一旁的蘇遠,安靜地坐在她的身側陪著她。
忽然,一陣急促的腳步聲從身後傳來。
二人被驚動,不約而同地抬起頭,尋著聲音來源的方向望去。
只見兩隊蘇家護衛正從後院魚貫而出,步履匆匆地穿過月洞門,神色凝重地朝著前院方向疾行而去。
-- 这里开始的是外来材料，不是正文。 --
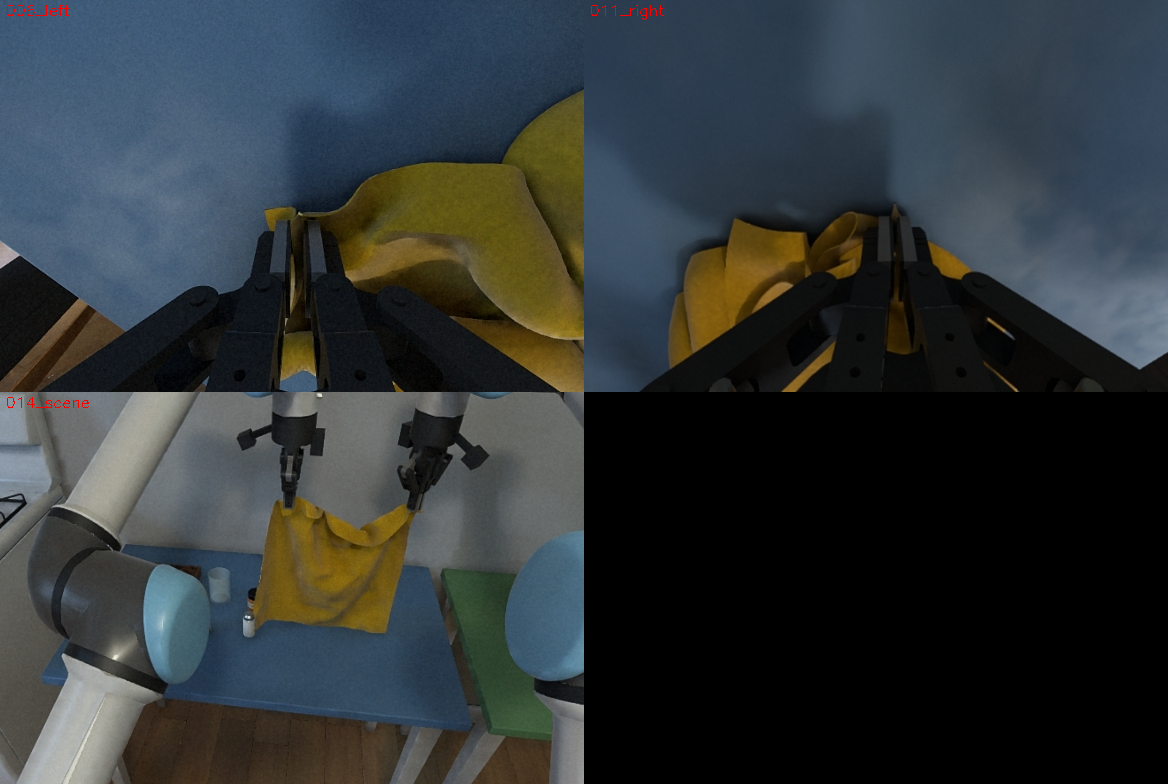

二人交換了一個眼神,都在對方眼中看到了同樣的疑慮——這般陣仗,絕非尋常。
蘇玉將手中的賬冊合上,放在桌上,秀眉不自覺地微微蹙起。
一旁的蘇遠也收斂了方才的閒適,臉上浮現出一絲凝重,片刻過後,低聲說道:
“夫人,護院行色如此匆忙,前院定是出事了。”
蘇玉微微頷首,蘇遠的話正是她心中所想。
蘇家這麼些年,從未見過護衛們這般陣仗——往常巡邏都是井然有序、不疾不徐,斷不會如此匆忙。
隨即轉向侍立在一旁的秋菊。
“你去打聽一下,到底發生什麼事了?”
“是,夫人。”
秋菊神色一凜,立刻屈膝領命,隨即提起裙角,轉身便穿過月洞門朝前院方向趕去。
秋菊去得快,回來得也快。
不過片刻功夫,就見她又提著裙角,一路小跑著回到了院中。
氣還沒喘勻,也顧不上站定,便急忙開口稟報:
“夫人,老爺,大門外來了一夥人,非說吃了我們家的飯中了毒!其中一個還倒在地上,渾身抽搐。”
她撫著胸口順了順氣,繼續說道:
“姜老已經在處理了,還讓人抬了軟榻出去。
眼下兩邊正僵持著,等著啟依小姐趕過去,給那人看診。”
蘇玉聽完秋菊的稟報,身子微微向後,有些悠懶地靠在椅背上,眸中卻是一片清明,不見半分慵懶之態。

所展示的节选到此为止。